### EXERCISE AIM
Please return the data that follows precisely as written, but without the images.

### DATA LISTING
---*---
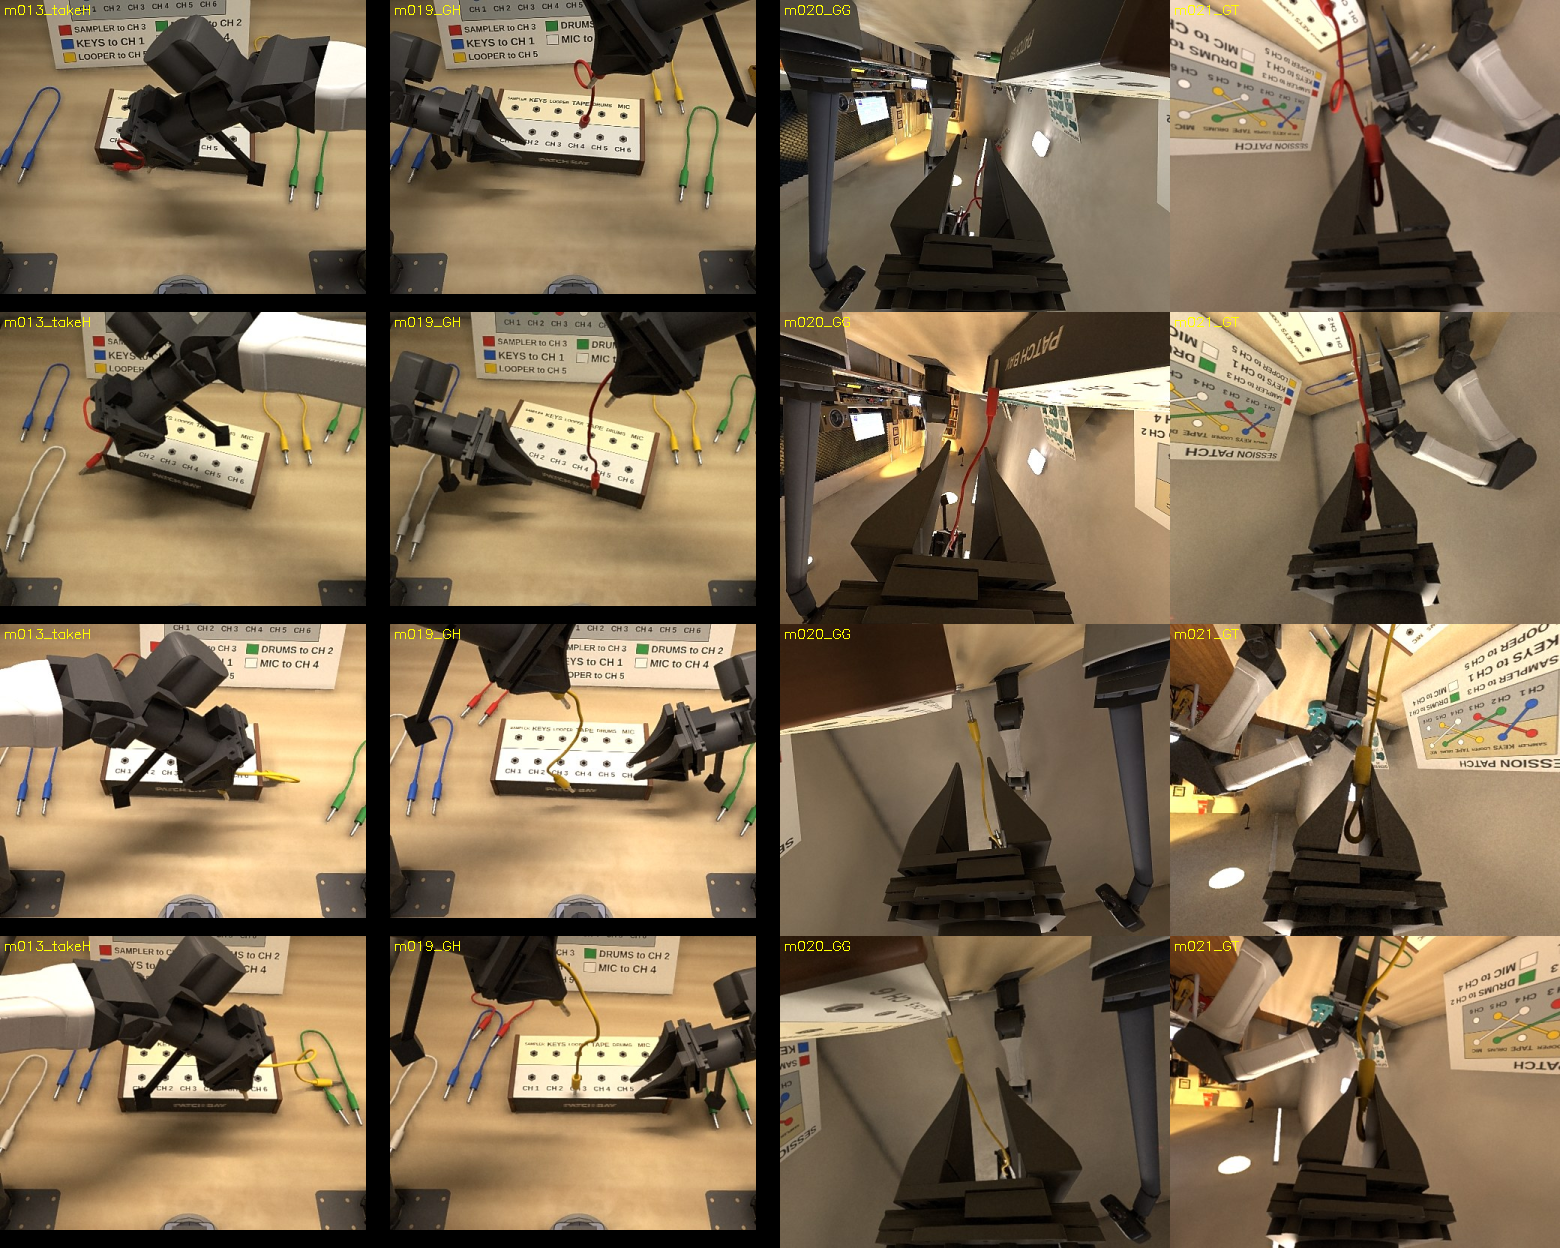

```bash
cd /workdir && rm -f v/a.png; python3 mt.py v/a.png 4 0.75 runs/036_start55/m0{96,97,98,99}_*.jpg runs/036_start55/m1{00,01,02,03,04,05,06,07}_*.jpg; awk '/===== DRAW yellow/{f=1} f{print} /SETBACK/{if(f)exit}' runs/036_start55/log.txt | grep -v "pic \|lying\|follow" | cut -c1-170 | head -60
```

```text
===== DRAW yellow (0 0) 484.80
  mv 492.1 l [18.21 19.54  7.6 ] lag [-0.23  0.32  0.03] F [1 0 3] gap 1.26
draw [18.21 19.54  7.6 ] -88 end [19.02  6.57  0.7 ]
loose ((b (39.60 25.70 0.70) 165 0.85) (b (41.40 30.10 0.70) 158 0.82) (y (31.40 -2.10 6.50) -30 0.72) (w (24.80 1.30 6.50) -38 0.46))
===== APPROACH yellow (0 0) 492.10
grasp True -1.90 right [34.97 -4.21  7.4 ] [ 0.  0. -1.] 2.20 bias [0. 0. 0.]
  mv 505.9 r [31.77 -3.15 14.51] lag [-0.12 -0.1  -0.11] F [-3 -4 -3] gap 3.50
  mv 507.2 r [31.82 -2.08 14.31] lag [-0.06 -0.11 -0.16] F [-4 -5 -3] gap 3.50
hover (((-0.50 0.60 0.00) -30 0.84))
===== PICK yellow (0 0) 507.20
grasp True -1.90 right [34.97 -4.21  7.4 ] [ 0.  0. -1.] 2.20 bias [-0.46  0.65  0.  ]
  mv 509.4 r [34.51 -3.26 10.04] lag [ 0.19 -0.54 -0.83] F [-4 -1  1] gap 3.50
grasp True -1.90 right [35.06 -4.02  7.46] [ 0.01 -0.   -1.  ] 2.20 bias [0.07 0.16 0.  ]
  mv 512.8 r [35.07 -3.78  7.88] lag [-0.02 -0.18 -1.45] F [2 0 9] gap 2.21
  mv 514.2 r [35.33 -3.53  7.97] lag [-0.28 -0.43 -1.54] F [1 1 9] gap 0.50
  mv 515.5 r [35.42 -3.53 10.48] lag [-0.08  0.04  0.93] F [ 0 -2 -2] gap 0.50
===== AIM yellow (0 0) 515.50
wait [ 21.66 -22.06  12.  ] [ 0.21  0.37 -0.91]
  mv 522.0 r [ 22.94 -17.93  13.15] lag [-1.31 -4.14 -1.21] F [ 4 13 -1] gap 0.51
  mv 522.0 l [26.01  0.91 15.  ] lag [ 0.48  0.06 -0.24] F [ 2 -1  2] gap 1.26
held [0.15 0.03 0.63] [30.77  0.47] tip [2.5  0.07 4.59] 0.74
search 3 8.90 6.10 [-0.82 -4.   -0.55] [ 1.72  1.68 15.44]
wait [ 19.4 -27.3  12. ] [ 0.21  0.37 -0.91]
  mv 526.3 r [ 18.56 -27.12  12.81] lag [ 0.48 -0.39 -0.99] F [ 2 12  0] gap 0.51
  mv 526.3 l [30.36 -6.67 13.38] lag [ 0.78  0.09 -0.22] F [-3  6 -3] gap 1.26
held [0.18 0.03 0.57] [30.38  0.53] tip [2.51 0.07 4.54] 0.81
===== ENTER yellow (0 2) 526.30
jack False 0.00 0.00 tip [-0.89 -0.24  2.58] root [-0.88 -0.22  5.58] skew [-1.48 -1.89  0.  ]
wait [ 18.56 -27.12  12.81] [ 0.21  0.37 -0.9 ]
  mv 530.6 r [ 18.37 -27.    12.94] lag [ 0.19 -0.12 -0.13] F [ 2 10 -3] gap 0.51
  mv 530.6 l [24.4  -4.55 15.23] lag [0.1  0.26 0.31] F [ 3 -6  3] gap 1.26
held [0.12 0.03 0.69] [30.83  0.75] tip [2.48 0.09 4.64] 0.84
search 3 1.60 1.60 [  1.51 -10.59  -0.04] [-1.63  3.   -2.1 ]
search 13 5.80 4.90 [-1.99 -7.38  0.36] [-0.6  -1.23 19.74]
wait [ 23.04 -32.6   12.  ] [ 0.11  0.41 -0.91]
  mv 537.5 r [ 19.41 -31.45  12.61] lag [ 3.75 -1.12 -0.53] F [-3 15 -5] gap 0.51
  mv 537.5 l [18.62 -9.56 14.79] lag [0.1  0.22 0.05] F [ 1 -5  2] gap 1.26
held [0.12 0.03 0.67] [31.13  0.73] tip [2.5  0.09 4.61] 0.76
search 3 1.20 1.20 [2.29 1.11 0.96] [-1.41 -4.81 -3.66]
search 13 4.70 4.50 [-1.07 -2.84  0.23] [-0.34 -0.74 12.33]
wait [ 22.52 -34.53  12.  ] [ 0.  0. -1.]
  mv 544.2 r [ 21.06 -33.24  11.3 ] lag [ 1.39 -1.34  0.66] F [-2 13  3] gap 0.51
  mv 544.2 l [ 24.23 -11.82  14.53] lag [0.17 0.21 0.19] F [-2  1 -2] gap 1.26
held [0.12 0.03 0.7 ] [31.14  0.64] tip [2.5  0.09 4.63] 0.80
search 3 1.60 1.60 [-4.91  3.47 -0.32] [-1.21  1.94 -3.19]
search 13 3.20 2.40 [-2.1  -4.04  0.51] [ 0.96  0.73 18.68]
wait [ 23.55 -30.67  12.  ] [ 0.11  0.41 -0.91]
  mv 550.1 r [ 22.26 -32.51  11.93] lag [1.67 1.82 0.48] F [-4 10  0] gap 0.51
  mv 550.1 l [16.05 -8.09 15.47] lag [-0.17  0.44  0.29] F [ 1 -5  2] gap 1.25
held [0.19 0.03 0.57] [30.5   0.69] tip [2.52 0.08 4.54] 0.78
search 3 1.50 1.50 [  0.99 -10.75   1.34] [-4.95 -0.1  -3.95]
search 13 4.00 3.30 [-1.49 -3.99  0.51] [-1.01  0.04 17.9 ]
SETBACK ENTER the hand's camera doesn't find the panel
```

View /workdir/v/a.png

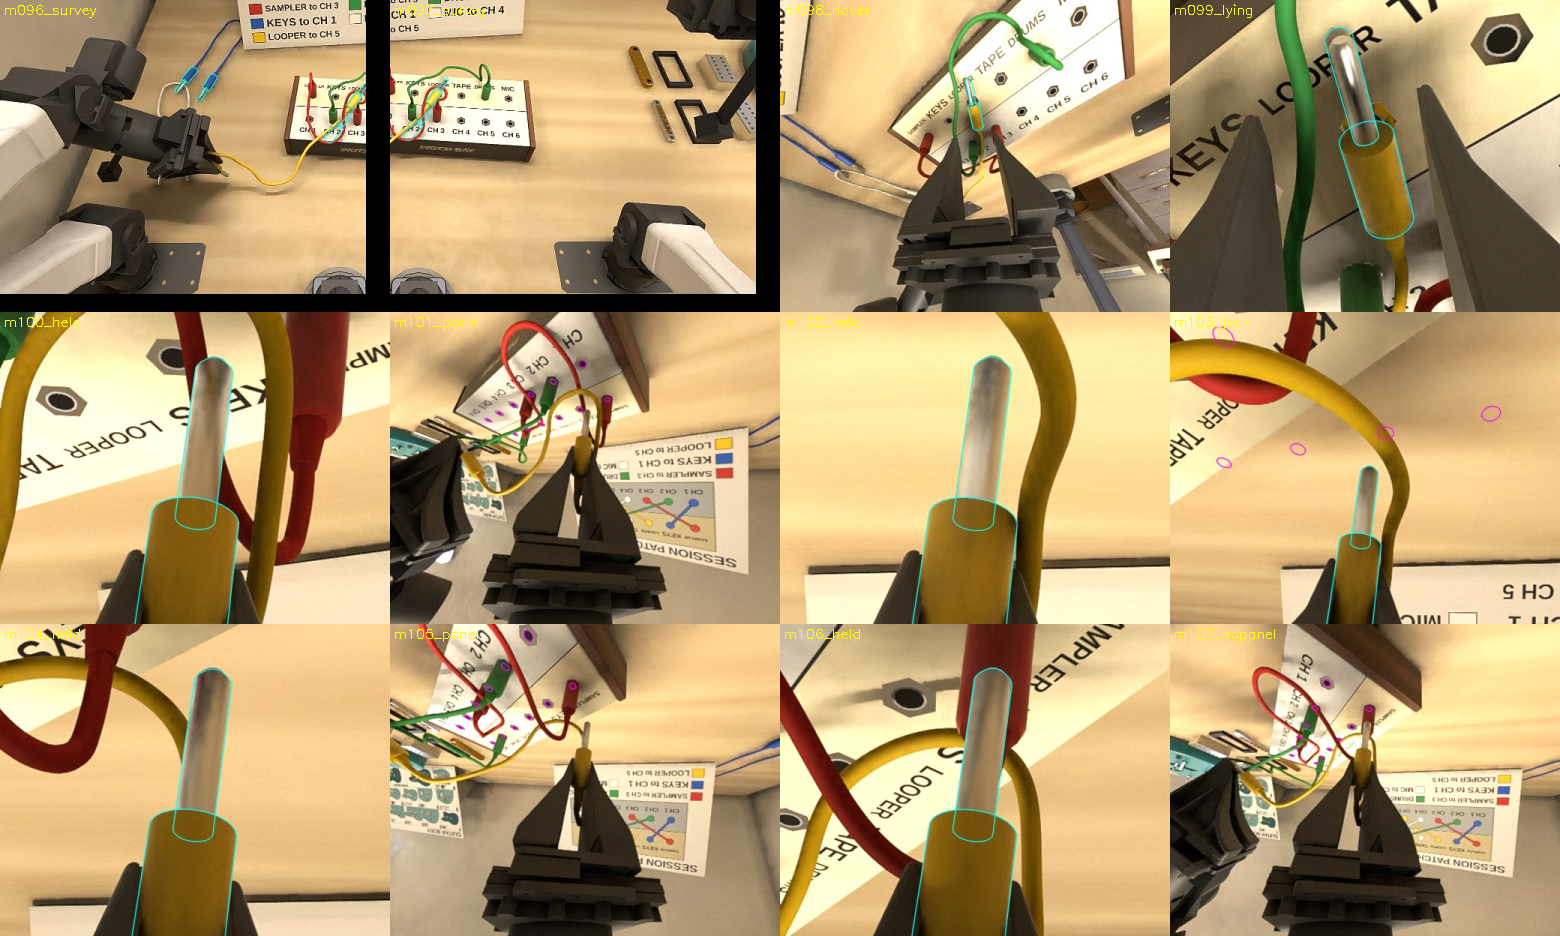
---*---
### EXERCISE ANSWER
```bash
cd /workdir && rm -f v/a.png; python3 mt.py v/a.png 4 0.75 runs/036_start55/m0{96,97,98,99}_*.jpg runs/036_start55/m1{00,01,02,03,04,05,06,07}_*.jpg; awk '/===== DRAW yellow/{f=1} f{print} /SETBACK/{if(f)exit}' runs/036_start55/log.txt | grep -v "pic \|lying\|follow" | cut -c1-170 | head -60
```

```text
===== DRAW yellow (0 0) 484.80
  mv 492.1 l [18.21 19.54  7.6 ] lag [-0.23  0.32  0.03] F [1 0 3] gap 1.26
draw [18.21 19.54  7.6 ] -88 end [19.02  6.57  0.7 ]
loose ((b (39.60 25.70 0.70) 165 0.85) (b (41.40 30.10 0.70) 158 0.82) (y (31.40 -2.10 6.50) -30 0.72) (w (24.80 1.30 6.50) -38 0.46))
===== APPROACH yellow (0 0) 492.10
grasp True -1.90 right [34.97 -4.21  7.4 ] [ 0.  0. -1.] 2.20 bias [0. 0. 0.]
  mv 505.9 r [31.77 -3.15 14.51] lag [-0.12 -0.1  -0.11] F [-3 -4 -3] gap 3.50
  mv 507.2 r [31.82 -2.08 14.31] lag [-0.06 -0.11 -0.16] F [-4 -5 -3] gap 3.50
hover (((-0.50 0.60 0.00) -30 0.84))
===== PICK yellow (0 0) 507.20
grasp True -1.90 right [34.97 -4.21  7.4 ] [ 0.  0. -1.] 2.20 bias [-0.46  0.65  0.  ]
  mv 509.4 r [34.51 -3.26 10.04] lag [ 0.19 -0.54 -0.83] F [-4 -1  1] gap 3.50
grasp True -1.90 right [35.06 -4.02  7.46] [ 0.01 -0.   -1.  ] 2.20 bias [0.07 0.16 0.  ]
  mv 512.8 r [35.07 -3.78  7.88] lag [-0.02 -0.18 -1.45] F [2 0 9] gap 2.21
  mv 514.2 r [35.33 -3.53  7.97] lag [-0.28 -0.43 -1.54] F [1 1 9] gap 0.50
  mv 515.5 r [35.42 -3.53 10.48] lag [-0.08  0.04  0.93] F [ 0 -2 -2] gap 0.50
===== AIM yellow (0 0) 515.50
wait [ 21.66 -22.06  12.  ] [ 0.21  0.37 -0.91]
  mv 522.0 r [ 22.94 -17.93  13.15] lag [-1.31 -4.14 -1.21] F [ 4 13 -1] gap 0.51
  mv 522.0 l [26.01  0.91 15.  ] lag [ 0.48  0.06 -0.24] F [ 2 -1  2] gap 1.26
held [0.15 0.03 0.63] [30.77  0.47] tip [2.5  0.07 4.59] 0.74
search 3 8.90 6.10 [-0.82 -4.   -0.55] [ 1.72  1.68 15.44]
wait [ 19.4 -27.3  12. ] [ 0.21  0.37 -0.91]
  mv 526.3 r [ 18.56 -27.12  12.81] lag [ 0.48 -0.39 -0.99] F [ 2 12  0] gap 0.51
  mv 526.3 l [30.36 -6.67 13.38] lag [ 0.78  0.09 -0.22] F [-3  6 -3] gap 1.26
held [0.18 0.03 0.57] [30.38  0.53] tip [2.51 0.07 4.54] 0.81
===== ENTER yellow (0 2) 526.30
jack False 0.00 0.00 tip [-0.89 -0.24  2.58] root [-0.88 -0.22  5.58] skew [-1.48 -1.89  0.  ]
wait [ 18.56 -27.12  12.81] [ 0.21  0.37 -0.9 ]
  mv 530.6 r [ 18.37 -27.    12.94] lag [ 0.19 -0.12 -0.13] F [ 2 10 -3] gap 0.51
  mv 530.6 l [24.4  -4.55 15.23] lag [0.1  0.26 0.31] F [ 3 -6  3] gap 1.26
held [0.12 0.03 0.69] [30.83  0.75] tip [2.48 0.09 4.64] 0.84
search 3 1.60 1.60 [  1.51 -10.59  -0.04] [-1.63  3.   -2.1 ]
search 13 5.80 4.90 [-1.99 -7.38  0.36] [-0.6  -1.23 19.74]
wait [ 23.04 -32.6   12.  ] [ 0.11  0.41 -0.91]
  mv 537.5 r [ 19.41 -31.45  12.61] lag [ 3.75 -1.12 -0.53] F [-3 15 -5] gap 0.51
  mv 537.5 l [18.62 -9.56 14.79] lag [0.1  0.22 0.05] F [ 1 -5  2] gap 1.26
held [0.12 0.03 0.67] [31.13  0.73] tip [2.5  0.09 4.61] 0.76
search 3 1.20 1.20 [2.29 1.11 0.96] [-1.41 -4.81 -3.66]
search 13 4.70 4.50 [-1.07 -2.84  0.23] [-0.34 -0.74 12.33]
wait [ 22.52 -34.53  12.  ] [ 0.  0. -1.]
  mv 544.2 r [ 21.06 -33.24  11.3 ] lag [ 1.39 -1.34  0.66] F [-2 13  3] gap 0.51
  mv 544.2 l [ 24.23 -11.82  14.53] lag [0.17 0.21 0.19] F [-2  1 -2] gap 1.26
held [0.12 0.03 0.7 ] [31.14  0.64] tip [2.5  0.09 4.63] 0.80
search 3 1.60 1.60 [-4.91  3.47 -0.32] [-1.21  1.94 -3.19]
search 13 3.20 2.40 [-2.1  -4.04  0.51] [ 0.96  0.73 18.68]
wait [ 23.55 -30.67  12.  ] [ 0.11  0.41 -0.91]
  mv 550.1 r [ 22.26 -32.51  11.93] lag [1.67 1.82 0.48] F [-4 10  0] gap 0.51
  mv 550.1 l [16.05 -8.09 15.47] lag [-0.17  0.44  0.29] F [ 1 -5  2] gap 1.25
held [0.19 0.03 0.57] [30.5   0.69] tip [2.52 0.08 4.54] 0.78
search 3 1.50 1.50 [  0.99 -10.75   1.34] [-4.95 -0.1  -3.95]
search 13 4.00 3.30 [-1.49 -3.99  0.51] [-1.01  0.04 17.9 ]
SETBACK ENTER the hand's camera doesn't find the panel
```

View /workdir/v/a.png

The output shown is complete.